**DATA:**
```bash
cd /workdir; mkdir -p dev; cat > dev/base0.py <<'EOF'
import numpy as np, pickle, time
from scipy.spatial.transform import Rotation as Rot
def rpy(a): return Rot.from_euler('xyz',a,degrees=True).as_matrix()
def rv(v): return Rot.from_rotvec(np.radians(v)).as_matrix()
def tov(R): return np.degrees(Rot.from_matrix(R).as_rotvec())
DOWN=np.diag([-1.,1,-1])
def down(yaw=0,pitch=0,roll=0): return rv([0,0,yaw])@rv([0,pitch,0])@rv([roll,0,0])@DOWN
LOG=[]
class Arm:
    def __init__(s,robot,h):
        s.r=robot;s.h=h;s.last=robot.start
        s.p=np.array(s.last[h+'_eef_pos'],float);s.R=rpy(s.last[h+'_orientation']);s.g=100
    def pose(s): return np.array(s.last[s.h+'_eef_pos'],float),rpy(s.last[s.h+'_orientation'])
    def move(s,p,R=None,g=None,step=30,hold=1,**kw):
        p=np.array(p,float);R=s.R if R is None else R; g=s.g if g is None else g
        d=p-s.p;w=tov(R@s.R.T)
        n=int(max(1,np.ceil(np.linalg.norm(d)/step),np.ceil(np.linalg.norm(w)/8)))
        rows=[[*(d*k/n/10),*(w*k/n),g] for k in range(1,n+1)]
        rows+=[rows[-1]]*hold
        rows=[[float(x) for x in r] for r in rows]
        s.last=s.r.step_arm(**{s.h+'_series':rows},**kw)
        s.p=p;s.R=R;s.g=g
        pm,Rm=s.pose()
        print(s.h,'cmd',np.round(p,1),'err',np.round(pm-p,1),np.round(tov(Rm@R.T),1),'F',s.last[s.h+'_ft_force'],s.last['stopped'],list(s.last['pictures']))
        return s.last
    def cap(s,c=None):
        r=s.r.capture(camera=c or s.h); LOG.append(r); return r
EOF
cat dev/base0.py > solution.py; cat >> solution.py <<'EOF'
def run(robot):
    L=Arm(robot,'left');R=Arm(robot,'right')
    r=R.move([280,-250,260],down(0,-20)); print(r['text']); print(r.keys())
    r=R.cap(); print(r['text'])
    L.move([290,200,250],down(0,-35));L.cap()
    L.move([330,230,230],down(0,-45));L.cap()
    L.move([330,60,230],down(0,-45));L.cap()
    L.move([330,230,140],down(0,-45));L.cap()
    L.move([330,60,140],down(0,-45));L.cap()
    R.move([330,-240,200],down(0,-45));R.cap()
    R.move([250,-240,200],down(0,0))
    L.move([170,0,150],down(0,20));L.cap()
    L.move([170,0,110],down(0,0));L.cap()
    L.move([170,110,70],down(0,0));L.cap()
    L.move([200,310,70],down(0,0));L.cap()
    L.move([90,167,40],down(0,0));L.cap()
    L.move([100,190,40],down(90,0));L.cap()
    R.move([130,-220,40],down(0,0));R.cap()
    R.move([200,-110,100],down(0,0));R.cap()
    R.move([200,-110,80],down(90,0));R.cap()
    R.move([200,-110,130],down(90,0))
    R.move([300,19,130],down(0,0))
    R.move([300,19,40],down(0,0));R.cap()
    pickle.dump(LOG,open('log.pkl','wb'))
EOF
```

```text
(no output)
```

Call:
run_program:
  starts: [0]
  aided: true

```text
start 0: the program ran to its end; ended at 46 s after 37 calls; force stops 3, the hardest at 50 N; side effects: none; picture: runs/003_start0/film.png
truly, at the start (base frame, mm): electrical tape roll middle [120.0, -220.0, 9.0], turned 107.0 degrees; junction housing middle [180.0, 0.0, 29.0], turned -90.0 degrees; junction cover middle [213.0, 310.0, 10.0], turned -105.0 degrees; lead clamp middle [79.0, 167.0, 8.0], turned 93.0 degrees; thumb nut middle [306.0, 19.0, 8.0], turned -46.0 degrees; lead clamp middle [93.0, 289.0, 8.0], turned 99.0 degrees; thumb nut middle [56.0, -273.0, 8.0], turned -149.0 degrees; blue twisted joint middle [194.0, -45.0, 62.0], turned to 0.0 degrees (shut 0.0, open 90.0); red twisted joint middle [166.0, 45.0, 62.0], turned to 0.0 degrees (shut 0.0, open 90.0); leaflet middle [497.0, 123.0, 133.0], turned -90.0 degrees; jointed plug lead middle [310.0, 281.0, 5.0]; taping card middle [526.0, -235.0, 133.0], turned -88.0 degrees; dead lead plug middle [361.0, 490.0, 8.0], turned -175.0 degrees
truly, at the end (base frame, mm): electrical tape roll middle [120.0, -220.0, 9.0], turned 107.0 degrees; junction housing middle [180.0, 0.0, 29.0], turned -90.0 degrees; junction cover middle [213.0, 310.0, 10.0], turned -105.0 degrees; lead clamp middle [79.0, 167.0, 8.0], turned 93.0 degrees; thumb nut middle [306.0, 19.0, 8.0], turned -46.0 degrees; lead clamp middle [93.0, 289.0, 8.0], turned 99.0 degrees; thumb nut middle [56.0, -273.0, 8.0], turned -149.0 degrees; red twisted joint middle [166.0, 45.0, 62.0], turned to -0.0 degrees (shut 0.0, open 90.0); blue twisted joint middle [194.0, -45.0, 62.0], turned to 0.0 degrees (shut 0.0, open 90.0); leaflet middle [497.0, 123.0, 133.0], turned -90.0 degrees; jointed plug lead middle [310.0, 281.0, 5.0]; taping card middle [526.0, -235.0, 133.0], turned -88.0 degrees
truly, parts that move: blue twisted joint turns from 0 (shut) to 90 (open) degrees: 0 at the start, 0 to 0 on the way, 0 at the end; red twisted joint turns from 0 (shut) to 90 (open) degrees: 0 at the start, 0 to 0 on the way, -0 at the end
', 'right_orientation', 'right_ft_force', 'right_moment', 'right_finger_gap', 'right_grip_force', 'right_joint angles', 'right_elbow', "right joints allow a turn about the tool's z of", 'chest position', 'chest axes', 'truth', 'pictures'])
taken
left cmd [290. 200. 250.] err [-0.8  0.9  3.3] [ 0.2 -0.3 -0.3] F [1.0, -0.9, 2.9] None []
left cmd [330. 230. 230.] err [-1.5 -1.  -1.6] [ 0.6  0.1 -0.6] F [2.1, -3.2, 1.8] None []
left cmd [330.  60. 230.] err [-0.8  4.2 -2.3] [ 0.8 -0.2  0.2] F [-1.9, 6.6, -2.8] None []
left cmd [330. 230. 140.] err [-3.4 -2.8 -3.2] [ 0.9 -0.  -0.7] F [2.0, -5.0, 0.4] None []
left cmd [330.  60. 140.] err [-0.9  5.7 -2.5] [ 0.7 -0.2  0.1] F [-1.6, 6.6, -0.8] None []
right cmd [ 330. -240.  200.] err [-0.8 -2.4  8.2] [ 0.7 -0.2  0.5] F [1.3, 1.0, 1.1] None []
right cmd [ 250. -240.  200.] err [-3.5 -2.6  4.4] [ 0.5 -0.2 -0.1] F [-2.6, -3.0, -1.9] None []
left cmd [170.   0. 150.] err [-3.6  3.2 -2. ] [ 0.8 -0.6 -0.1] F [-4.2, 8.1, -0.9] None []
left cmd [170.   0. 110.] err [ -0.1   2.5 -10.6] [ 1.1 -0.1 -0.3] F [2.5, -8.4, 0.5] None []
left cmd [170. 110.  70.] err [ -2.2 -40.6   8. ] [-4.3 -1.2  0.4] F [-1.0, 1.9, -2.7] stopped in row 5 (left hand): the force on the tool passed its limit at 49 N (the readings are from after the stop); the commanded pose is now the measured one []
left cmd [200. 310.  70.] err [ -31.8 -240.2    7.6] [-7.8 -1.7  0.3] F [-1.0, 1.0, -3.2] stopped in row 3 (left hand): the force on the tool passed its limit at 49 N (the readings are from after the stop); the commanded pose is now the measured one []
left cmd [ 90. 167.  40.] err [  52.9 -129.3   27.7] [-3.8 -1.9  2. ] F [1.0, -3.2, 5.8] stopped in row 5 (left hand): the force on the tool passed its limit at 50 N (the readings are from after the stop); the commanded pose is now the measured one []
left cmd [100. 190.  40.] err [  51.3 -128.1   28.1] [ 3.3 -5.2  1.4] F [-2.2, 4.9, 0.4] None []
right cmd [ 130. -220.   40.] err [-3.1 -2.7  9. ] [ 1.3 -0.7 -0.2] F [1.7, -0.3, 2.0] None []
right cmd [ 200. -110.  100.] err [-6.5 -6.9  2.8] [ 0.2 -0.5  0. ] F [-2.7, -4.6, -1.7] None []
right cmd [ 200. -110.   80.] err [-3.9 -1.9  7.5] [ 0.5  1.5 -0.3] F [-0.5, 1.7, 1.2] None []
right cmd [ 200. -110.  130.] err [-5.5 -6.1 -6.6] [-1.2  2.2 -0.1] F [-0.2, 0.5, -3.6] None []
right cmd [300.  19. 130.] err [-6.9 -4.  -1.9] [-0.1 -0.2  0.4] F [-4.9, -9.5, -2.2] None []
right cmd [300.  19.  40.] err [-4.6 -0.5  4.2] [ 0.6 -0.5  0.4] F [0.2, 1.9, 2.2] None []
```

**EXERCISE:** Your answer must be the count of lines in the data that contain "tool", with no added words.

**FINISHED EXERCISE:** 4